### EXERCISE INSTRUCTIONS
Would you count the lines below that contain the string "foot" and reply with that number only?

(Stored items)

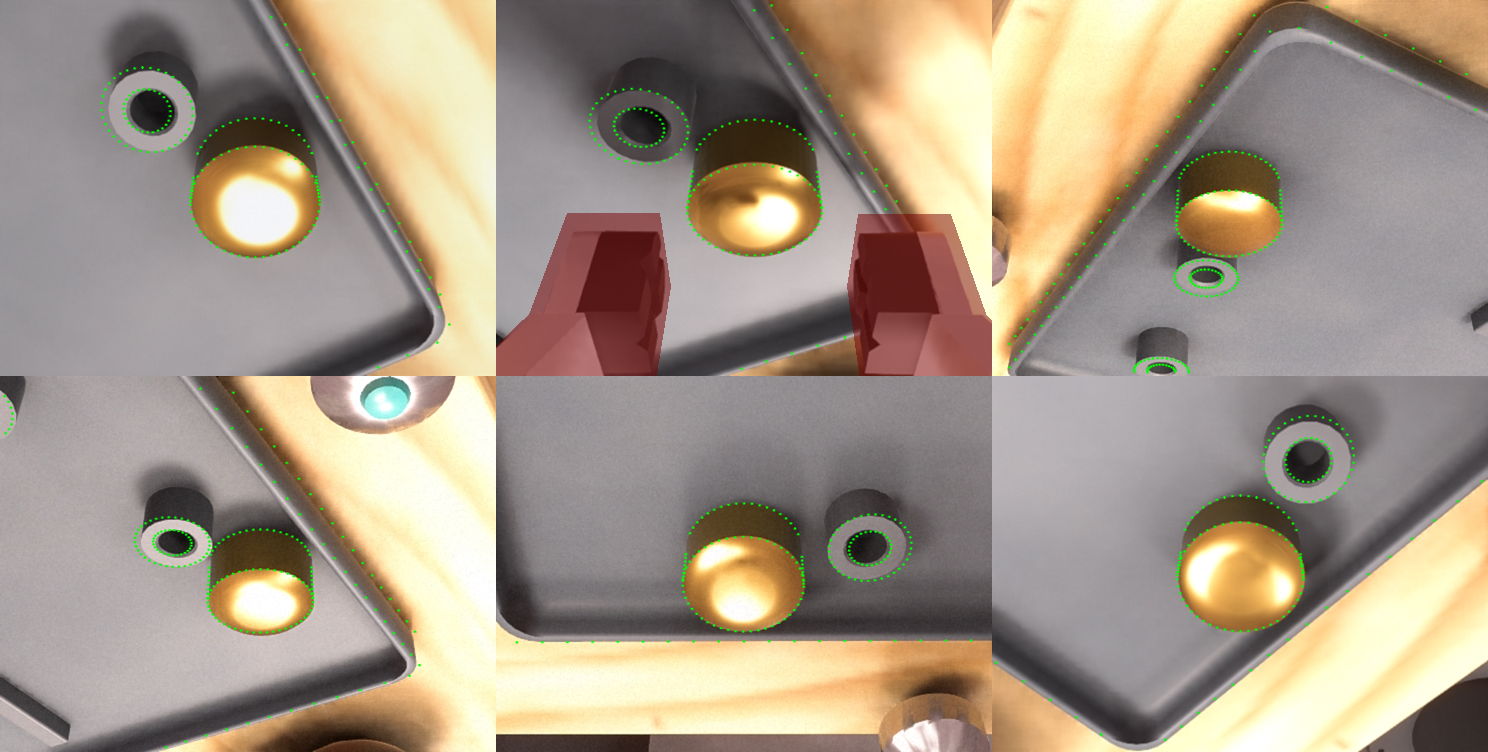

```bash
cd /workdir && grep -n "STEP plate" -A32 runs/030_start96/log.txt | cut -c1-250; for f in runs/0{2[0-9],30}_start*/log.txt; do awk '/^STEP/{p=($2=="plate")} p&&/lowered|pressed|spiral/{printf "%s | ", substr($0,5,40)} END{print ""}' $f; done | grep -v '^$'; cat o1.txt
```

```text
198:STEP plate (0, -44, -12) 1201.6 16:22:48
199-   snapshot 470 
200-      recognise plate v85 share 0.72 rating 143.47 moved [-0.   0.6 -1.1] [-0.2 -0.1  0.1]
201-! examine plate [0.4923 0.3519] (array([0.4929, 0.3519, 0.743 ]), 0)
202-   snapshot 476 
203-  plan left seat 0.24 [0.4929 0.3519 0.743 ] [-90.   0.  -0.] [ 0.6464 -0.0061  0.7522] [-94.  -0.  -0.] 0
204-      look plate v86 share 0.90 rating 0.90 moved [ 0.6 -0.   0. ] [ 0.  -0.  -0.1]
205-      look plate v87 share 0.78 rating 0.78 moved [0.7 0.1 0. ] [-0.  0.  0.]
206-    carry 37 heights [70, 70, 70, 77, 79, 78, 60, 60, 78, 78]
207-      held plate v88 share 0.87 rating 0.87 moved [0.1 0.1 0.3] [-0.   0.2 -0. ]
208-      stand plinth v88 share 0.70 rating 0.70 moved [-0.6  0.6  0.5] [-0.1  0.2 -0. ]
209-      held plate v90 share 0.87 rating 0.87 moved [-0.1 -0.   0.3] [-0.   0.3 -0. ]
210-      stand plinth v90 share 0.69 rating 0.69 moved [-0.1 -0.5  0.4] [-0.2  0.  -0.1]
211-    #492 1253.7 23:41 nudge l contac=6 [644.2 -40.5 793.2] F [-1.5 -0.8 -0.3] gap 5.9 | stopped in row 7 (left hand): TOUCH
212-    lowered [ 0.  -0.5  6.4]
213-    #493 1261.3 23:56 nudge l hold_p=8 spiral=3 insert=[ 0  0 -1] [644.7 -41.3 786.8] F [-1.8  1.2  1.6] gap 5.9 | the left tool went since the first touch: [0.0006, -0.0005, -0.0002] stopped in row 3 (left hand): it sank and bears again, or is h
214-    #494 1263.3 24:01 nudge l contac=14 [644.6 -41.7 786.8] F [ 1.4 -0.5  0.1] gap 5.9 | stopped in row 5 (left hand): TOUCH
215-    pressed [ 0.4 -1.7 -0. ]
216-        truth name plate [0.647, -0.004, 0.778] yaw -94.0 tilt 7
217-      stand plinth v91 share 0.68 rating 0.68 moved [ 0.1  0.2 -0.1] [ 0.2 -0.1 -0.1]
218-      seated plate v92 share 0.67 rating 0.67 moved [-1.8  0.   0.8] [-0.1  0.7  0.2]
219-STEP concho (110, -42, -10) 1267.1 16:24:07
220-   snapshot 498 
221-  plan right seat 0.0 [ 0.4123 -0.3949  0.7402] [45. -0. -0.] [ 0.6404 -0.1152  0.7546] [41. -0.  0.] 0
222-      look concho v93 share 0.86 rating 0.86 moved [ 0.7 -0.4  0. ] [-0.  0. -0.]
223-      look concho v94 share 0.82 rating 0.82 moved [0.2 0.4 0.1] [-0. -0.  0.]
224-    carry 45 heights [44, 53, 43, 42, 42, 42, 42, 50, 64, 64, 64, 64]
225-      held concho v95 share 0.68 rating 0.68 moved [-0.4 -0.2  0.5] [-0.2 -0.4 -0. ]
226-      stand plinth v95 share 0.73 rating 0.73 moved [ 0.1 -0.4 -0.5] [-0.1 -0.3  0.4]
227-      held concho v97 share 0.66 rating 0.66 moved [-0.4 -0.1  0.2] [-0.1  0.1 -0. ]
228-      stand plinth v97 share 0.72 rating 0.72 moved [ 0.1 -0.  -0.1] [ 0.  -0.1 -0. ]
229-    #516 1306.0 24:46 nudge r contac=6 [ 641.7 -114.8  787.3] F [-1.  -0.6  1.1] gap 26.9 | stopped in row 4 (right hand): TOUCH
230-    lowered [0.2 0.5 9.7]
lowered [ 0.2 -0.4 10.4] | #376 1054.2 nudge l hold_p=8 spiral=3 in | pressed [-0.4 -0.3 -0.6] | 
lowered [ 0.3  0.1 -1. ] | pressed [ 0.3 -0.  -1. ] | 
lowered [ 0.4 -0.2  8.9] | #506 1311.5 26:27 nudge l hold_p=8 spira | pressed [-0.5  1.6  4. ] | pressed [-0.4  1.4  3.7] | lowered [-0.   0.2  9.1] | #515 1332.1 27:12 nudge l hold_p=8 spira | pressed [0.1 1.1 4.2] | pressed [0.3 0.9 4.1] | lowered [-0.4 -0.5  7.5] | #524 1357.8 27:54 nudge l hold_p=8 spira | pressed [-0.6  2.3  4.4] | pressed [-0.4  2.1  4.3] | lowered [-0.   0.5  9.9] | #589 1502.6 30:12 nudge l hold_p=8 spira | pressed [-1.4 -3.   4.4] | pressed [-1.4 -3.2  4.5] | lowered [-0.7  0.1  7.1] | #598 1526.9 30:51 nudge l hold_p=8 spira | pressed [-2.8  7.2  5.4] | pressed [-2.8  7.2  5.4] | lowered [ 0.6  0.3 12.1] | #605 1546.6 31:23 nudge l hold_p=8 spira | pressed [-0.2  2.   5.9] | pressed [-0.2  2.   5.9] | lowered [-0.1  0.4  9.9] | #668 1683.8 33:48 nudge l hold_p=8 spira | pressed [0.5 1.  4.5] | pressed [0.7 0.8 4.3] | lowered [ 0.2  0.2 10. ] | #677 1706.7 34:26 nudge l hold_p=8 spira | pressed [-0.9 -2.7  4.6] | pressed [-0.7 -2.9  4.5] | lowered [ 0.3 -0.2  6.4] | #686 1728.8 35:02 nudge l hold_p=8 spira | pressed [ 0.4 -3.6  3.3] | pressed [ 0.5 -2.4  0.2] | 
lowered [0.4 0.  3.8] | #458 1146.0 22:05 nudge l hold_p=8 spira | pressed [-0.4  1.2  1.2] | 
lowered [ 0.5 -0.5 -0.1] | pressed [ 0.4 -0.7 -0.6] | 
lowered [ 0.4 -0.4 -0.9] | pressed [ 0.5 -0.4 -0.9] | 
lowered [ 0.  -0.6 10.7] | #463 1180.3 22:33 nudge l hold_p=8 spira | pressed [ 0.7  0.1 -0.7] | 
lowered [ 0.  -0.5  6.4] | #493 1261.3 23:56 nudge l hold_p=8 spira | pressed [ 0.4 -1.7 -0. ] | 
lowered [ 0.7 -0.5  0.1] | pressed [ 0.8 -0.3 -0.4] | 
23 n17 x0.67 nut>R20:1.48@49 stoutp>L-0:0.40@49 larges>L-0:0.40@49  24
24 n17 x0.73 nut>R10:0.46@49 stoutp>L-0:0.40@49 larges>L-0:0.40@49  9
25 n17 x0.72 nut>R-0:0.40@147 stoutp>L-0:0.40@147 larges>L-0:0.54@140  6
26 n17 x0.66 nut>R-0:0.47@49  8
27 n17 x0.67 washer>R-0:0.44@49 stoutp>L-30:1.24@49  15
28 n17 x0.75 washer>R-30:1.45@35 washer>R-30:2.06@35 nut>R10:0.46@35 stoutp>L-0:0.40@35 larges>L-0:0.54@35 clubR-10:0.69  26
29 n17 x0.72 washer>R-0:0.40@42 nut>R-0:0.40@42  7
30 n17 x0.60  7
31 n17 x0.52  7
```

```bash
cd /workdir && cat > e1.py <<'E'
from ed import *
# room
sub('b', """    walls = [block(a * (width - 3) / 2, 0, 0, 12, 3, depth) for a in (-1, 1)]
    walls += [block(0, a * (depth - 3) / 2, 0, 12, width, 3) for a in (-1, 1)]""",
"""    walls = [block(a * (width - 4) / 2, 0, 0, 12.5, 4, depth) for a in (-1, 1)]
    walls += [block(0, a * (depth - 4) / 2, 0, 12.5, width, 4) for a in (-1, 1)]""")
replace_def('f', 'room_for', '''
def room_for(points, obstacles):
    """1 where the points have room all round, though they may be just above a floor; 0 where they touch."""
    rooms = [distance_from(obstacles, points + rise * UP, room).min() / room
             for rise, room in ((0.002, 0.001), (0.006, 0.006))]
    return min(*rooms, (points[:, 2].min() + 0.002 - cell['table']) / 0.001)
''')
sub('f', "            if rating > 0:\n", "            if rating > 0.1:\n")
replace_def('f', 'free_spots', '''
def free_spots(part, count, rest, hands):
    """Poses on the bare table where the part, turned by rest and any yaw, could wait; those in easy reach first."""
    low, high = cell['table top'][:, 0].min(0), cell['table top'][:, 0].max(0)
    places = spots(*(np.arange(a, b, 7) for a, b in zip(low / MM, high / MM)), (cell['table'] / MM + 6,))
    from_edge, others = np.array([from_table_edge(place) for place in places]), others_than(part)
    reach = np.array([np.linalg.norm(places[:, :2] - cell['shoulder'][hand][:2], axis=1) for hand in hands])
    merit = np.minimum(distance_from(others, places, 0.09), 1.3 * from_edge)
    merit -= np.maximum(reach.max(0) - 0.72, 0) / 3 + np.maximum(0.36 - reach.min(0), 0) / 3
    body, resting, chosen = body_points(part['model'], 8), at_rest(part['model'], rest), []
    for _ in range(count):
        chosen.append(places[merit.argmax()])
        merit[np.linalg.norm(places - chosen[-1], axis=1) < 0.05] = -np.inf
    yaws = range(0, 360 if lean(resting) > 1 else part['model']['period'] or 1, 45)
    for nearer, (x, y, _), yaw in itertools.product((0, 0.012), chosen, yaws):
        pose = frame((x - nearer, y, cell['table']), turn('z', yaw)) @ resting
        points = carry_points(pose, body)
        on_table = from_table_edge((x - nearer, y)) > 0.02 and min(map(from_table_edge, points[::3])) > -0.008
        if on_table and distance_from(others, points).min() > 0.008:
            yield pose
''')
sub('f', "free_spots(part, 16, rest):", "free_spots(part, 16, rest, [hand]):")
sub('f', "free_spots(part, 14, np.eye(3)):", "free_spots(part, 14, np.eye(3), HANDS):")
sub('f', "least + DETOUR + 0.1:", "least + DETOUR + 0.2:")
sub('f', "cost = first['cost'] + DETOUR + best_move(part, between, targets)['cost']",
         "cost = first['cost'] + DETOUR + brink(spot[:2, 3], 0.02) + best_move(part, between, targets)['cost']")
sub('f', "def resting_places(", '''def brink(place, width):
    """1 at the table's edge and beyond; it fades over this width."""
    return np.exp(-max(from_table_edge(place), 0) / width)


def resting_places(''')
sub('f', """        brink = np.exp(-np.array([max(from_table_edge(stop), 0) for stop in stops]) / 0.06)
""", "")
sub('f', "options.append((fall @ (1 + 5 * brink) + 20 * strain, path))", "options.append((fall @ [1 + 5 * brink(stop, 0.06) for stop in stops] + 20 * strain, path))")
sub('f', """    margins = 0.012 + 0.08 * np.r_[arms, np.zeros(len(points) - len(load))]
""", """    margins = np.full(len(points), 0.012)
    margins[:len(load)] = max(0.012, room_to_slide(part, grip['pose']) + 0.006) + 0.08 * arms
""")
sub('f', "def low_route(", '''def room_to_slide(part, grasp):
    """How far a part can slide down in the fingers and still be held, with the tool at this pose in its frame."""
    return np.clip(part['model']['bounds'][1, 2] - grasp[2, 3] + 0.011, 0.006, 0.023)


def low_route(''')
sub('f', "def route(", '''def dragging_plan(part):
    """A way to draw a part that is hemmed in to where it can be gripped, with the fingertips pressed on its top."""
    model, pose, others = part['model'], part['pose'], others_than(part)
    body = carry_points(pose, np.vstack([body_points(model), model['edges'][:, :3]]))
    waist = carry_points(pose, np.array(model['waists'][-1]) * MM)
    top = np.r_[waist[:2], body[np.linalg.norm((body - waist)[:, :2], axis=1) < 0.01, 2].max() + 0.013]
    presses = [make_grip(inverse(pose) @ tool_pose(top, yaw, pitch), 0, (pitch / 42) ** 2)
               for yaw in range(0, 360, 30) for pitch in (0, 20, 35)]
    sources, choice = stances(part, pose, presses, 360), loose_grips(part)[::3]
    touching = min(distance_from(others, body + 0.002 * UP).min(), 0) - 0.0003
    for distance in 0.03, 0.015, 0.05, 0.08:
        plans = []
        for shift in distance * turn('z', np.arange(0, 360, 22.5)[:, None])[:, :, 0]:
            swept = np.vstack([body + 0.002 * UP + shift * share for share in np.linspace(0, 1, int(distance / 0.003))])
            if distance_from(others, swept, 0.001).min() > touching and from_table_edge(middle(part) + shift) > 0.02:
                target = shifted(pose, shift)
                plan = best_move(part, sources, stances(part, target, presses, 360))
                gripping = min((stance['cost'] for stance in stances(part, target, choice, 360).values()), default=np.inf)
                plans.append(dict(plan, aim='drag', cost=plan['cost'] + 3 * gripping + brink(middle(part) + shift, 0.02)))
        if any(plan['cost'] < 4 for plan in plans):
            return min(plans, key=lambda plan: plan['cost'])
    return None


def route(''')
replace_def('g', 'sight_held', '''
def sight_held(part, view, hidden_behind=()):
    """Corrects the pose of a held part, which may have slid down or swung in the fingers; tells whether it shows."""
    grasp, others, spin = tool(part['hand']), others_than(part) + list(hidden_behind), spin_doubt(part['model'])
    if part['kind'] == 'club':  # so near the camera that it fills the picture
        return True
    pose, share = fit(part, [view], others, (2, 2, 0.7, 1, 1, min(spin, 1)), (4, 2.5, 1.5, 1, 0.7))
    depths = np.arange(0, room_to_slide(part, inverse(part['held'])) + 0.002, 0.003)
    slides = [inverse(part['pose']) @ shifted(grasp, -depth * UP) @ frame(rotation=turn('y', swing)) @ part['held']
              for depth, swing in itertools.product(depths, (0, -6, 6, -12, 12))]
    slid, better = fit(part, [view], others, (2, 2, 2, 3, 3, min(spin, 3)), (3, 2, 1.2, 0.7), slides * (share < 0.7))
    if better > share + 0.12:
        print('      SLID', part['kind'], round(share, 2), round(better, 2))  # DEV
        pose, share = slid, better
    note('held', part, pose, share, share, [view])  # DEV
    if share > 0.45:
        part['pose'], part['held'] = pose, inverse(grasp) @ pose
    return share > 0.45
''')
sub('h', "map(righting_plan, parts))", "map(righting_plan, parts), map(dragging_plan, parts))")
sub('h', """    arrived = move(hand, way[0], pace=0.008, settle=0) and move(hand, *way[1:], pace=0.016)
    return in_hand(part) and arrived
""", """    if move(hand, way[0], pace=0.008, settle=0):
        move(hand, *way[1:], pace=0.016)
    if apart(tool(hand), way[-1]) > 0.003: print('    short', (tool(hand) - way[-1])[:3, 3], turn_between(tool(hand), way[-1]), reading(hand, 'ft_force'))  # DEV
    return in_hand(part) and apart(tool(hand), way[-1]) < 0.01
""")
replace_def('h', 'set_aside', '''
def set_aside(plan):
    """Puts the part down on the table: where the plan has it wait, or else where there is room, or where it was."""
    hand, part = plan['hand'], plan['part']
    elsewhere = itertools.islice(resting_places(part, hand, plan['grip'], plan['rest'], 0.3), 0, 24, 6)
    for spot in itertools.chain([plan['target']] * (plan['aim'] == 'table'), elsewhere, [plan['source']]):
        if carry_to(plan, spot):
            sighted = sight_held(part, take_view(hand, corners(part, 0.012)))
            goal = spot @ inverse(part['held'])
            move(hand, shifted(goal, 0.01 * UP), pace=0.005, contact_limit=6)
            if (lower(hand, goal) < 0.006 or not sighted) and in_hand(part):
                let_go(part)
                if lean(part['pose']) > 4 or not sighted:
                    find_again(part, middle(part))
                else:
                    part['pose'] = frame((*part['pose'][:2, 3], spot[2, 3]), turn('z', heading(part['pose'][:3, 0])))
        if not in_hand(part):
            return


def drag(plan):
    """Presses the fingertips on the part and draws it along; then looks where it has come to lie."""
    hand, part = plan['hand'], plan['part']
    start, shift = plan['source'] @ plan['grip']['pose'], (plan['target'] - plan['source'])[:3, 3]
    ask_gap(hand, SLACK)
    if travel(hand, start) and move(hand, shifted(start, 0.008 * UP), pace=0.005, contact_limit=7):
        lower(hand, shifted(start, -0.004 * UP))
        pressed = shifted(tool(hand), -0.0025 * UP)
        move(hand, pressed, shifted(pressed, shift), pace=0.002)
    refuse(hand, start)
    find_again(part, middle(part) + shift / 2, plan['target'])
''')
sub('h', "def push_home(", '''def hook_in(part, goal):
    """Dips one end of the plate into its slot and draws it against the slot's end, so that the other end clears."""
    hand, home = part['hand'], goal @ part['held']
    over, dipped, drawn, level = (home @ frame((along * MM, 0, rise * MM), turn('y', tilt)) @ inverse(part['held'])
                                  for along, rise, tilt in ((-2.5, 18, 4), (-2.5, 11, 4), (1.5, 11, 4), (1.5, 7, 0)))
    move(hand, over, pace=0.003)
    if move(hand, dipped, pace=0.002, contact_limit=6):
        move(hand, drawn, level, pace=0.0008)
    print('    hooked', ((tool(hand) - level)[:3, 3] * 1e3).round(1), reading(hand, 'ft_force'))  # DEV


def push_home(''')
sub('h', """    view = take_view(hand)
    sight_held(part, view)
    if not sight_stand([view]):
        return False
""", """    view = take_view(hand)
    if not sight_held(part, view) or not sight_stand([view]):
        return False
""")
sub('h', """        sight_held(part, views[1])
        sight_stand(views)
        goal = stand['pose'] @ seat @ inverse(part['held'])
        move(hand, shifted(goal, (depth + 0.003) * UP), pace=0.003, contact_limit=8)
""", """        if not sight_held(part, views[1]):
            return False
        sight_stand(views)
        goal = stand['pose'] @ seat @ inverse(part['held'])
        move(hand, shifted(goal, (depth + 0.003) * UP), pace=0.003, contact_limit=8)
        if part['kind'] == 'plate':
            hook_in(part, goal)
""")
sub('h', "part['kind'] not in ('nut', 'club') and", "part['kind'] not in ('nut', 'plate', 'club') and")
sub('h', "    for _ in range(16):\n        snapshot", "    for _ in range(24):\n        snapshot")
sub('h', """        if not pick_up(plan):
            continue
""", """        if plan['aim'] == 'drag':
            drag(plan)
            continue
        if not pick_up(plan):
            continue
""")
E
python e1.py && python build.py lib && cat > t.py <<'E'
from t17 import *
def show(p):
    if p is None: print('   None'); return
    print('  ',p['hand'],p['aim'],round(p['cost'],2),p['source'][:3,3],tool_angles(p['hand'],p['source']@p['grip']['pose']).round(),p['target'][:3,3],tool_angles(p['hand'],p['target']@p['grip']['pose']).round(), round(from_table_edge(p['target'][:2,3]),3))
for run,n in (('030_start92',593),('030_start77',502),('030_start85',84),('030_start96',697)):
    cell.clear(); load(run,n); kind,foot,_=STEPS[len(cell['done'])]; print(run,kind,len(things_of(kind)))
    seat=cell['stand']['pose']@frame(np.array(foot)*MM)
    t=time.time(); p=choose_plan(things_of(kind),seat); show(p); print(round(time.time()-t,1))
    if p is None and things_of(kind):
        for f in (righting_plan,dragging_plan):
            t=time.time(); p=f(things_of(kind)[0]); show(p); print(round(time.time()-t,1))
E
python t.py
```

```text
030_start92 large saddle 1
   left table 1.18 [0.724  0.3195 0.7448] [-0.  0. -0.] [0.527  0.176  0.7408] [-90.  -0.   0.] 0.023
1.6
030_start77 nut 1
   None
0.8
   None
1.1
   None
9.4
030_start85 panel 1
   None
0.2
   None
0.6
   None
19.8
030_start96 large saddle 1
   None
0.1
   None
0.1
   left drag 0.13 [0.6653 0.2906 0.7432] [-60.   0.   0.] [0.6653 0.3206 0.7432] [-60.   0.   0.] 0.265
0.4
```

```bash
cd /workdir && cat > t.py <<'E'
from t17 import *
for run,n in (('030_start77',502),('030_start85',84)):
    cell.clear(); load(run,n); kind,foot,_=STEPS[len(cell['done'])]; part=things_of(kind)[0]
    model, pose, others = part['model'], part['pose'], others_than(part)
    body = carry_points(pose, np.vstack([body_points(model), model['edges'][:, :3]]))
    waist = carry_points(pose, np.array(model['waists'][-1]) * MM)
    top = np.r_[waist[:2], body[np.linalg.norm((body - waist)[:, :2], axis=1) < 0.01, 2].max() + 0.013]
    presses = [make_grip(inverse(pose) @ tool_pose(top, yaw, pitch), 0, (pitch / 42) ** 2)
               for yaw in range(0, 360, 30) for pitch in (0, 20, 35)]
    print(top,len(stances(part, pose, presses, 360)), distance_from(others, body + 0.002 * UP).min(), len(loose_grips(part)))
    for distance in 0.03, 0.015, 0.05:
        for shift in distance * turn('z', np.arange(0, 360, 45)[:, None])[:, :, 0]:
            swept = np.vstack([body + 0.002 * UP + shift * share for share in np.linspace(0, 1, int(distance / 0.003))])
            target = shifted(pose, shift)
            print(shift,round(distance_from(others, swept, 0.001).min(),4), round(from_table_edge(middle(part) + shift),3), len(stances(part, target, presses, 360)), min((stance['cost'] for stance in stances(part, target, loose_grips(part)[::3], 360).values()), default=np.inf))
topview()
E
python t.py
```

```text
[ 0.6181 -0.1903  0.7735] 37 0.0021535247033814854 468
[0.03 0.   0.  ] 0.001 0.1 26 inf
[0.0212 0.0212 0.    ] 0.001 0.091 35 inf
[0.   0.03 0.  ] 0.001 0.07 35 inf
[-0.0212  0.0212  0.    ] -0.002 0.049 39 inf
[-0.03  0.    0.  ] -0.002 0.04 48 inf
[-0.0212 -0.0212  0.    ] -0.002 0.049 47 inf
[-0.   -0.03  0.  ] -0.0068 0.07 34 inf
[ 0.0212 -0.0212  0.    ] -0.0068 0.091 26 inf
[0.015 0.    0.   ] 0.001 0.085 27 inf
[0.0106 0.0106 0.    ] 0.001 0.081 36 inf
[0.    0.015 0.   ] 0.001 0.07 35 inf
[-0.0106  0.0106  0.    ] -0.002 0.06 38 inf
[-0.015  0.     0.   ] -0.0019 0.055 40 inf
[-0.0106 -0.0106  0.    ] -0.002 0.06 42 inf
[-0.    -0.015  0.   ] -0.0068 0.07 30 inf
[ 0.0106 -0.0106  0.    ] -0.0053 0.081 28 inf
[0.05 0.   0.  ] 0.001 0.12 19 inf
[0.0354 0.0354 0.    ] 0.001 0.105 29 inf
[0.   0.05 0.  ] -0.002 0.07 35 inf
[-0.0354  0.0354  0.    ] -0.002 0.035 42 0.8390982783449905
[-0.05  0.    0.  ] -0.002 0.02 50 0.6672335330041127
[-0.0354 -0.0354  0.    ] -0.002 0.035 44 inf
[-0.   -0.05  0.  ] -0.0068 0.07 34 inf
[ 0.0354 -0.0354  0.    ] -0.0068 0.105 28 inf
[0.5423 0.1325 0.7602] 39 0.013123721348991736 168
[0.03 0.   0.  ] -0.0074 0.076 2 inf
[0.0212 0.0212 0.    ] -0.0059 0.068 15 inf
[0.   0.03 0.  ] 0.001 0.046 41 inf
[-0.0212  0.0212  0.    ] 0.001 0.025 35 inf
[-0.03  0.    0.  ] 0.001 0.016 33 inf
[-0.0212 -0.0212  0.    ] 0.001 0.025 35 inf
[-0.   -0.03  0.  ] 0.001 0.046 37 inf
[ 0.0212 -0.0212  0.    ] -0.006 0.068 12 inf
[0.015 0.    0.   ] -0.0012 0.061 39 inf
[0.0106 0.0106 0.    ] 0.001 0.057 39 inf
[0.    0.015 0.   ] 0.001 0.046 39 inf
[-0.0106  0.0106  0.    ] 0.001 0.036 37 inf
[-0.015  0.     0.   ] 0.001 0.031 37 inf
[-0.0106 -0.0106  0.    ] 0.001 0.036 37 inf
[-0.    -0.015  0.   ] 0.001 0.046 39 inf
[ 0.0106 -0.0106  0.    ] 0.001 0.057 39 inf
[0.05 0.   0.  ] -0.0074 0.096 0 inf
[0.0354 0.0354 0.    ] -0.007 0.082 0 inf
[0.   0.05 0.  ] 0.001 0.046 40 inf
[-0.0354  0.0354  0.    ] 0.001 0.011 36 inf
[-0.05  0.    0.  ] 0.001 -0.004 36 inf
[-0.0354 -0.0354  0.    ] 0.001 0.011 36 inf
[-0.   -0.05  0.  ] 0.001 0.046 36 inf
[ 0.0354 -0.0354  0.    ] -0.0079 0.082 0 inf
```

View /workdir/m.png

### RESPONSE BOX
3